FIELD OF THE INVENTIONThe present invention relates generally to radio and television receiver technology. More specifically, it relates to a method of selecting the desired subchannel from a plurality of subchannels available on a single station.
BACKGROUND OF THE INVENTIONIn the past, radio frequency broadcasts of audio or audio-video programming have used analog technology with a single program per carrier frequency (often referred to as a station). The advent of digital technology provided the capability to offer multiple, simultaneous programs on a single station. Some digital broadcast standards such as the in-band on-channel (IBOC) system developed by iBiquity Digital Corporation for AM and FM radio allow several completely independent, simultaneous programs to be added as digital subchannels to be added to the analog subchannel, combined into a single broadcast signal and sent out in one channel's frequency allocation.
Users have grown accustomed to the model where there is a one-to-one correspondence between the programming and the carrier frequency. For radio broadcasts, they are required to tune to the actual carrier frequency to hear the station; tuning to 90.3 MHz actually sets the tuner to demodulate the carrier at 90.3 MHz. Once a digital carrier with multiple simultaneous programs is broadcast, as allowed by the IBOC standard, the tuning model must be enhanced. While a station frequency is still required, another parameter to select the desired program, or subchannel, from the plurality of programs included in the signal is also required. In the IBOC standard this would allow a station to at 90.3 MHz to have the analog subchannel, the main digital subchannel (HD-1) that usually carries the same audio program as the analog subchannel, and multiple additional subchannels (HD-2, HD-3, . . . HD-7).
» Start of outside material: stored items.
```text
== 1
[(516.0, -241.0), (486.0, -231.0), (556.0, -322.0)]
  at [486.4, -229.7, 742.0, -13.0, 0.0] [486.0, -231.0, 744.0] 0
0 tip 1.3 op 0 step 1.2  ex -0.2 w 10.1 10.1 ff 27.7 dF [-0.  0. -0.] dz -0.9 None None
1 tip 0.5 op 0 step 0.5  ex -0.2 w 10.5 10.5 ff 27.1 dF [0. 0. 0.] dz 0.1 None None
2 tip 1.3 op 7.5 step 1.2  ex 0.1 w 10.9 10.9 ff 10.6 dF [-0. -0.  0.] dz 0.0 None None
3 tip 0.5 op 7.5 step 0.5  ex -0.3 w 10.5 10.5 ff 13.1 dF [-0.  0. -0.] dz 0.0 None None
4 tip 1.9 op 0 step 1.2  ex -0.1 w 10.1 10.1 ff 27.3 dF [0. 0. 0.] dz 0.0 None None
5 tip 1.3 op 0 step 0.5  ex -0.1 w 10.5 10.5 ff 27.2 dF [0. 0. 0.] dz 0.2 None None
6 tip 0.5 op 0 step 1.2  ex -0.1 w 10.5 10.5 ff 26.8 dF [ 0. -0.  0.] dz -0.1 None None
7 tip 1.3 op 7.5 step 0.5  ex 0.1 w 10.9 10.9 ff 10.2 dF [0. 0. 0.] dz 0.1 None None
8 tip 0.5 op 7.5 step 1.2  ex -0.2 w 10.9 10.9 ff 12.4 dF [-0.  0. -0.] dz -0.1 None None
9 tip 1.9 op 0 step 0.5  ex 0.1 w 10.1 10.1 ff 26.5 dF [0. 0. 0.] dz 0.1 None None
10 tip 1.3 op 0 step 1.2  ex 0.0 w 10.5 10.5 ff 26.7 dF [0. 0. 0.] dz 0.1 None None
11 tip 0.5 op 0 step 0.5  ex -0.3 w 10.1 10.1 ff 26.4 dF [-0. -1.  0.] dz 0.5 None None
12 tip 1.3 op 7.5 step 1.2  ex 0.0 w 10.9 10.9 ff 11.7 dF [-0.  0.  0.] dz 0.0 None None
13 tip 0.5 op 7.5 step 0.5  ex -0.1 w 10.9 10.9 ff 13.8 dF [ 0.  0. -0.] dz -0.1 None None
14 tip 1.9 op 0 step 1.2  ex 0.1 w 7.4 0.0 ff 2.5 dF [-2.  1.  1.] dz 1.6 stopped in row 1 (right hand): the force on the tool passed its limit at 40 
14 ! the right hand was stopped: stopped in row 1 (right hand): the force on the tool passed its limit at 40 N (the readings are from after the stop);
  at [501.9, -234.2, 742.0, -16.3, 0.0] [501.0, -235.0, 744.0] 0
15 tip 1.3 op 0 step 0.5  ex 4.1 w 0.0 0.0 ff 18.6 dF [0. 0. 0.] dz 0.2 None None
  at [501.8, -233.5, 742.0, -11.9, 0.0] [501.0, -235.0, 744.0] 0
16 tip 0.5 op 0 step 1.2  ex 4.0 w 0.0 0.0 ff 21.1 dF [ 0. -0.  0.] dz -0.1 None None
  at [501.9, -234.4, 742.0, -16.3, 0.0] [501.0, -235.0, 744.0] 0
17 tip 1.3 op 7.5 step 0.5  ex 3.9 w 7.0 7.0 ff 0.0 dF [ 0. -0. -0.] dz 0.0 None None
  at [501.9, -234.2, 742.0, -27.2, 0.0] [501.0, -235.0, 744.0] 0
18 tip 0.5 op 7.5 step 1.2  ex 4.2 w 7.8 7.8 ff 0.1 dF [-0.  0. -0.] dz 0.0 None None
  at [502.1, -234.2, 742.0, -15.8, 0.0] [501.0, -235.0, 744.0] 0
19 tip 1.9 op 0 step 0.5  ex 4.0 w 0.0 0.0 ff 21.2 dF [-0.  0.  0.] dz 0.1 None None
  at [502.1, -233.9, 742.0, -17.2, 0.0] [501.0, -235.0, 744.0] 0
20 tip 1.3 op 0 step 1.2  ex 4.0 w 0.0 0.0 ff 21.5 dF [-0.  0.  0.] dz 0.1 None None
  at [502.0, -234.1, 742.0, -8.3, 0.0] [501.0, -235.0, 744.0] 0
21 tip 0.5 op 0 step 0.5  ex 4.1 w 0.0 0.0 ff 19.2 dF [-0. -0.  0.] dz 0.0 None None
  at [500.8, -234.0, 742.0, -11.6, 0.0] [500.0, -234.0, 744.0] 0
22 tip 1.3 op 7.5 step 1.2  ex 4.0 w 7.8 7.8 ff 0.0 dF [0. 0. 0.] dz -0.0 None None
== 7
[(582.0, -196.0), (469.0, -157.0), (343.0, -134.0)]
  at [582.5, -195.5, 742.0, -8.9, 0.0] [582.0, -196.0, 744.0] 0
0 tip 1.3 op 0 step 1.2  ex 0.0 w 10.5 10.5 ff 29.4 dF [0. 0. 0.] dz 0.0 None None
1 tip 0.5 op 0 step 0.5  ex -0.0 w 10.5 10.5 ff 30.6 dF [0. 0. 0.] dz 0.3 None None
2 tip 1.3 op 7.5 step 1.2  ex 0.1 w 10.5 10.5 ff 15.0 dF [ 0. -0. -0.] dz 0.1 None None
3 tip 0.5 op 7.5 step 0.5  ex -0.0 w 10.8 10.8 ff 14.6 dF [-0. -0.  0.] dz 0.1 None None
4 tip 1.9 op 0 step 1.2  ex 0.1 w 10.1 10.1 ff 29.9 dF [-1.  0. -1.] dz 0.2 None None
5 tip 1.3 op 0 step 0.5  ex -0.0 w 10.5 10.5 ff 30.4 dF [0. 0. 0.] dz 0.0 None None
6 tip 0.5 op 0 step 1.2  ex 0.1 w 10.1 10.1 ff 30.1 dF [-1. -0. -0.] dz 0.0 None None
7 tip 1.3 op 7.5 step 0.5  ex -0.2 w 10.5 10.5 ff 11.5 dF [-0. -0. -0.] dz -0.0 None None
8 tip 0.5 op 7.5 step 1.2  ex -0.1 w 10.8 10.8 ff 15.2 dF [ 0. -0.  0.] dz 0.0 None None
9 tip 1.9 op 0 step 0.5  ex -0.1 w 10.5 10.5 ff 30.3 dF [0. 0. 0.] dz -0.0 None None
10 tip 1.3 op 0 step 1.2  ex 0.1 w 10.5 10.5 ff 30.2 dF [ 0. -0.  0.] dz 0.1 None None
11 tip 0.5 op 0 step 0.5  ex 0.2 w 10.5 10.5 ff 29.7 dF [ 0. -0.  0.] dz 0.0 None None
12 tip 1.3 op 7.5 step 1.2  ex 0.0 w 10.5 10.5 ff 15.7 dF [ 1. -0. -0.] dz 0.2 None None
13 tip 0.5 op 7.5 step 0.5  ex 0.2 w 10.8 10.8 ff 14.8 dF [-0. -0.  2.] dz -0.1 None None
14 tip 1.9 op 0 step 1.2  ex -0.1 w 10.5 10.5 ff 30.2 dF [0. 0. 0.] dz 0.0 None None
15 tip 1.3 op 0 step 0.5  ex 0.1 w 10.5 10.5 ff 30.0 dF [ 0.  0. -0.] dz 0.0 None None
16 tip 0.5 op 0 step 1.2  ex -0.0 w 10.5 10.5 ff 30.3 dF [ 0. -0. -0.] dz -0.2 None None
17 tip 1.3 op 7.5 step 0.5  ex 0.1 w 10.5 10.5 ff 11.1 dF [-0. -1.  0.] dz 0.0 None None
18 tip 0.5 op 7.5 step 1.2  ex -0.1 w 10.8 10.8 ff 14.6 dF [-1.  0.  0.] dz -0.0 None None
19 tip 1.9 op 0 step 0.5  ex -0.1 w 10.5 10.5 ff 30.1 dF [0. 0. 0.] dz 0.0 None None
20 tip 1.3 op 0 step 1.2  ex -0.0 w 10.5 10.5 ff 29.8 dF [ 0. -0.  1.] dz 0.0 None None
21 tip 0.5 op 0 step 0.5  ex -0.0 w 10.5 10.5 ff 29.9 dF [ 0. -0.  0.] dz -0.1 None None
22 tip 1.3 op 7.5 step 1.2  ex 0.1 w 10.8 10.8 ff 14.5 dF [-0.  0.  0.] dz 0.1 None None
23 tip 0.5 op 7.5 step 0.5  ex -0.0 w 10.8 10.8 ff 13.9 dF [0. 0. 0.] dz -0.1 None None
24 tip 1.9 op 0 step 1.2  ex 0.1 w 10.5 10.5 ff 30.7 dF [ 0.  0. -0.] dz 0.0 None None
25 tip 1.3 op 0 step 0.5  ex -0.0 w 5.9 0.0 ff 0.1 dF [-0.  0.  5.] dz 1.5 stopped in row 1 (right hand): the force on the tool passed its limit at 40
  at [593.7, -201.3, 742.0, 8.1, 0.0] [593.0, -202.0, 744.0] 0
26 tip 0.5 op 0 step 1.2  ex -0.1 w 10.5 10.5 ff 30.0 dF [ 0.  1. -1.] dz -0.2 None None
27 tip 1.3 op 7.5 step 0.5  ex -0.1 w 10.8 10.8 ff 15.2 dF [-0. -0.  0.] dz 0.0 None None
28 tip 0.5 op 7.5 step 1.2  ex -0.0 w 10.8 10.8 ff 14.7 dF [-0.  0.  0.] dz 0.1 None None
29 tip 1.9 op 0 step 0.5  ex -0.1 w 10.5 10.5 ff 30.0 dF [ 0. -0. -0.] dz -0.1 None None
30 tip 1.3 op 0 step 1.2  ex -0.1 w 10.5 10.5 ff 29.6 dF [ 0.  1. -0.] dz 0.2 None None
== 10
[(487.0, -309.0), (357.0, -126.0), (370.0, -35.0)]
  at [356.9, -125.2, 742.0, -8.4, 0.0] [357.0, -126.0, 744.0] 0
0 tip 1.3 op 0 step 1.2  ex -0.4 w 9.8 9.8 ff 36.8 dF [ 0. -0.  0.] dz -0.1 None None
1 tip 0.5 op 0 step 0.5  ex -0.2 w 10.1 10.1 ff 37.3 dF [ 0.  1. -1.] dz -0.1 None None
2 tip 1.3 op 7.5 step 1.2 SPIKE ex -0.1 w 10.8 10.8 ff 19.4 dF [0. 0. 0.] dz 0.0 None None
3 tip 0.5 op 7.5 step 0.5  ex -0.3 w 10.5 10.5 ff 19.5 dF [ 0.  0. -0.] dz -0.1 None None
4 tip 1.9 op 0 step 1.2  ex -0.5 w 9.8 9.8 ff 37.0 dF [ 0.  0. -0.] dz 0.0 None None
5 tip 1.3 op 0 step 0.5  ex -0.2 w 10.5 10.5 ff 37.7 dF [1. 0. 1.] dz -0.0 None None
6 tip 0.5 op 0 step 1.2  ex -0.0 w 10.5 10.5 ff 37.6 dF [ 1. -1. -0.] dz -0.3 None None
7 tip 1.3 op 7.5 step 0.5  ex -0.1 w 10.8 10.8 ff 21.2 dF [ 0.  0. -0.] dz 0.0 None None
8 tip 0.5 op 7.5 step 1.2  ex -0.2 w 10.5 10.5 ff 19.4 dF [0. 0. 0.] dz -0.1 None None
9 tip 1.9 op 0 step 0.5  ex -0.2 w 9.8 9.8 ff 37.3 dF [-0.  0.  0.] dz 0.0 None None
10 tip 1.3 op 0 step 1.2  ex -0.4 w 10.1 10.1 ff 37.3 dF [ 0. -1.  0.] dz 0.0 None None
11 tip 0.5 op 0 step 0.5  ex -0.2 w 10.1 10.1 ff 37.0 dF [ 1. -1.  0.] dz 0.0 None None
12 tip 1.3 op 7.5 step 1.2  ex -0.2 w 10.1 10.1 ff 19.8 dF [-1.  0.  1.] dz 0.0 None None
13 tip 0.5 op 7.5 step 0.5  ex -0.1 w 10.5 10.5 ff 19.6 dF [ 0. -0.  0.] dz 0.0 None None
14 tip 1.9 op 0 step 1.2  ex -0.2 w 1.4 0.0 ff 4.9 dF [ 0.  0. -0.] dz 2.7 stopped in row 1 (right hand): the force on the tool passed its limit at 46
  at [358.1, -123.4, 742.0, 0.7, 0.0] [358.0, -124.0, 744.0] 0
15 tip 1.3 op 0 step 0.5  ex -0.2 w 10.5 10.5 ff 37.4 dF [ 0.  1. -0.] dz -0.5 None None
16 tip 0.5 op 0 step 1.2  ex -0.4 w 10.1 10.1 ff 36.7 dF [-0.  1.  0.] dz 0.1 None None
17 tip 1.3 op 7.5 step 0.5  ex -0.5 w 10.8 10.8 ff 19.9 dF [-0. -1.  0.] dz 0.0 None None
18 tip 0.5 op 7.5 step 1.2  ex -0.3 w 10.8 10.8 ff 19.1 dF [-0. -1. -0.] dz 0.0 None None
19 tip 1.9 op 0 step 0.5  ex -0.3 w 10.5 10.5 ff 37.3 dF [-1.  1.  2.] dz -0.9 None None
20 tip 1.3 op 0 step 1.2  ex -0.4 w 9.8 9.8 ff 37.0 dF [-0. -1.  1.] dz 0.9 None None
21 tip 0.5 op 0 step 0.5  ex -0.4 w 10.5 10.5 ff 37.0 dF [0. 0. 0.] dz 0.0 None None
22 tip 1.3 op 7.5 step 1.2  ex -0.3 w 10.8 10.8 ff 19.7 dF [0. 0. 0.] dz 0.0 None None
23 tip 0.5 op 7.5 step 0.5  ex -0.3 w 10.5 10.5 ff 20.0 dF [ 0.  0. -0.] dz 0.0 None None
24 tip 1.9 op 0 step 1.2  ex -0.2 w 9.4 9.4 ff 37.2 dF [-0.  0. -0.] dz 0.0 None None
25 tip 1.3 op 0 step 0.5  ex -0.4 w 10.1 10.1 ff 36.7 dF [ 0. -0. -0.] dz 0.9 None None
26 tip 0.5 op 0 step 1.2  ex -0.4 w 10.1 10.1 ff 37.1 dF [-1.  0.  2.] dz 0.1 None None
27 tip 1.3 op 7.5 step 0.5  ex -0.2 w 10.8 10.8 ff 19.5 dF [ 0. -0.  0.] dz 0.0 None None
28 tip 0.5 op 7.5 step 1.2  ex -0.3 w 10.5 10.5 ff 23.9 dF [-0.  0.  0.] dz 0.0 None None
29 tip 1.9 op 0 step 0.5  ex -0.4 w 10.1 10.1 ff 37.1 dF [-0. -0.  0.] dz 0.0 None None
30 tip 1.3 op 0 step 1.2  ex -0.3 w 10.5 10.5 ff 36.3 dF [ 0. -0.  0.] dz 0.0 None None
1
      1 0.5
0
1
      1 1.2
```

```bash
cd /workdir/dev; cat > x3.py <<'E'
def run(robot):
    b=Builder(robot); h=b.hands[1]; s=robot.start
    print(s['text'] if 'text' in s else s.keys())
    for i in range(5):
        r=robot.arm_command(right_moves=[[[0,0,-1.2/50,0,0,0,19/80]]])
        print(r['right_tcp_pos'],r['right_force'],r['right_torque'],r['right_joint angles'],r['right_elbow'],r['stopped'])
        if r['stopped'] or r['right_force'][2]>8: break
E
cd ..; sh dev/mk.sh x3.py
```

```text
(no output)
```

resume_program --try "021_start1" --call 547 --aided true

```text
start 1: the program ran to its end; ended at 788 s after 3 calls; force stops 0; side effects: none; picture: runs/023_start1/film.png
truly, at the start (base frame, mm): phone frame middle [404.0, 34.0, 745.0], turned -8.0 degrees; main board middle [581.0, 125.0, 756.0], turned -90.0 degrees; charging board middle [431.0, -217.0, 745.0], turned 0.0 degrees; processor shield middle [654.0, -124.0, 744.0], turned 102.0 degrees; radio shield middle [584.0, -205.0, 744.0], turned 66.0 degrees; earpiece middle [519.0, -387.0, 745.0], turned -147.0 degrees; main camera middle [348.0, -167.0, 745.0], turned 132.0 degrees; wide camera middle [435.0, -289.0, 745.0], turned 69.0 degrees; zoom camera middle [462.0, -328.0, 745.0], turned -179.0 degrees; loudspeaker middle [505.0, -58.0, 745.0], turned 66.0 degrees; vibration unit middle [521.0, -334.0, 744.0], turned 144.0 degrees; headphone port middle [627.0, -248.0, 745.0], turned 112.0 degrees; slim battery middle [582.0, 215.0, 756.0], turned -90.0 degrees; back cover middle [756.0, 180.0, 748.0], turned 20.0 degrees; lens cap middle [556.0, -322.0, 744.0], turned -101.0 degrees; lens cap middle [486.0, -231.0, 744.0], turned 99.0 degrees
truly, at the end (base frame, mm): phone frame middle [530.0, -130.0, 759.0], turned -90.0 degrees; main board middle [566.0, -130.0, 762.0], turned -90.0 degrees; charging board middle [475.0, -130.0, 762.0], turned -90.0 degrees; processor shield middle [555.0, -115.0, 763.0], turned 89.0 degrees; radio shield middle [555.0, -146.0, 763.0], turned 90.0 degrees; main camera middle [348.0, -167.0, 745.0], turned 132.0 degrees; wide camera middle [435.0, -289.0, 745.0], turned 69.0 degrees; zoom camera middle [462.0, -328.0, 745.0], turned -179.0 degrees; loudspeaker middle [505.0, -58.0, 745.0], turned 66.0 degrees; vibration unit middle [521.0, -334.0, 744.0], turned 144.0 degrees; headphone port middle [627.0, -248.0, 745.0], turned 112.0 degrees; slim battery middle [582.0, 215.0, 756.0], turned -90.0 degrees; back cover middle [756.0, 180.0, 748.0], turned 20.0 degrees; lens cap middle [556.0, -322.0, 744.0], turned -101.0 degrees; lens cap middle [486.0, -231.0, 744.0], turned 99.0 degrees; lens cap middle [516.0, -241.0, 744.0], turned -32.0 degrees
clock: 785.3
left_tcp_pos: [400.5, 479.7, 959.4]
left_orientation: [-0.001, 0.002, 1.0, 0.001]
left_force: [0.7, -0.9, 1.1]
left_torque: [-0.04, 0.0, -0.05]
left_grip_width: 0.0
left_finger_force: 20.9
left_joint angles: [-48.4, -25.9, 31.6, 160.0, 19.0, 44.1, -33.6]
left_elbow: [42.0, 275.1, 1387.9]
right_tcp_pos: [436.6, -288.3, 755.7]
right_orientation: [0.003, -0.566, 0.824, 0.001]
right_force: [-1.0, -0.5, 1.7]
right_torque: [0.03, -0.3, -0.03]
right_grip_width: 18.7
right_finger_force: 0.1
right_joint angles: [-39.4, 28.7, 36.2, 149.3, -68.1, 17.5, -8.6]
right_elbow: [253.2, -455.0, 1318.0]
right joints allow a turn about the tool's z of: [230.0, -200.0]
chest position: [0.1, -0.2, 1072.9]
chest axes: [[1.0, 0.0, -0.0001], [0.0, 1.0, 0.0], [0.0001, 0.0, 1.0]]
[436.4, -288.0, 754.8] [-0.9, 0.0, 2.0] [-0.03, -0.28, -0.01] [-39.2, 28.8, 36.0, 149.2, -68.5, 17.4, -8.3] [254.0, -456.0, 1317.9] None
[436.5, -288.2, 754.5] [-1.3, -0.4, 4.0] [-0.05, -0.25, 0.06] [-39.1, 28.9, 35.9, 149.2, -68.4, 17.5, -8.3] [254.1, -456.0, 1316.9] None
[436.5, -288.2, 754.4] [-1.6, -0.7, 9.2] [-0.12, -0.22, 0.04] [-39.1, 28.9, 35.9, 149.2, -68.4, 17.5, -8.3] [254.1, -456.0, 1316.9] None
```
Most receivers insert the added subchannels as virtual channels between the analog channels. For example, if the user hits the “Tune Up” button while listening to a radio station at 90.3 with three subchannels called main program, HD-2 and HD-3, many IBOC compatible radio receivers will tune from the main program at 90.3 to 90.3 HD-2 and then to 90.3 HD-3 before tuning to 90.5.
Many radios also have a “Scan” functionality that allows the user to tell the radio to find the next active channel instead of requiring the user to manually direct the radio to tune to each possible frequency sequentially. When the “Scan Up” button is pressed on such a radio, the radio will start automatically checking each possible frequency allotment to see if there is an active carrier signal starting from the currently tuned frequency. It will keep incrementing the frequency until it finds an active carrier. It will then stop incrementing the frequency and play the station that it finds. This provides an easy way for the user to rapidly scan through the choices that are available to him. Some radios supporting the IBOC standard add the digital subchannels into their virtual channel map so that if a user is tuned to the radio station at 90.3 MHz described above, hitting the “Scan Up” button causes the radio to change from the main program at 90.3 to 90.3 HD-2 and then to 90.3 HD-3 before starting to scan for an active analog carrier at 90.5 MHz or above. There is no method in existing scan buttons to skip analog subchannels and have the radio scan only for digital subchannels
SUMMARY OF THE INVENTIONThe present invention is directed to a radio designed to receive both analog and digital subchannels from radio stations that are broadcasting either an analog only signal, a digital only signal, or a hybrid signal containing both analog and digital subchannels. It allows a user to direct the radio to search for either the next active analog or digital subchannel, or alternately to ignore the analog subchannels and search only for digital subchannels. This is accomplished using a single button for either functionality when searching through incrementing frequencies. Another button may be added for decrementing frequencies with the same basic functionality. In the present invention, when the user presses the “Scan Up” button once for a short period of time, the radio will search for the next active analog or digital subchannel above the current location of the virtual channel map. But if the user presses the button twice in quick succession or holds the button down for a longer period of time, the radio will search only for the next digital subchannel above the current location in the virtual channel map.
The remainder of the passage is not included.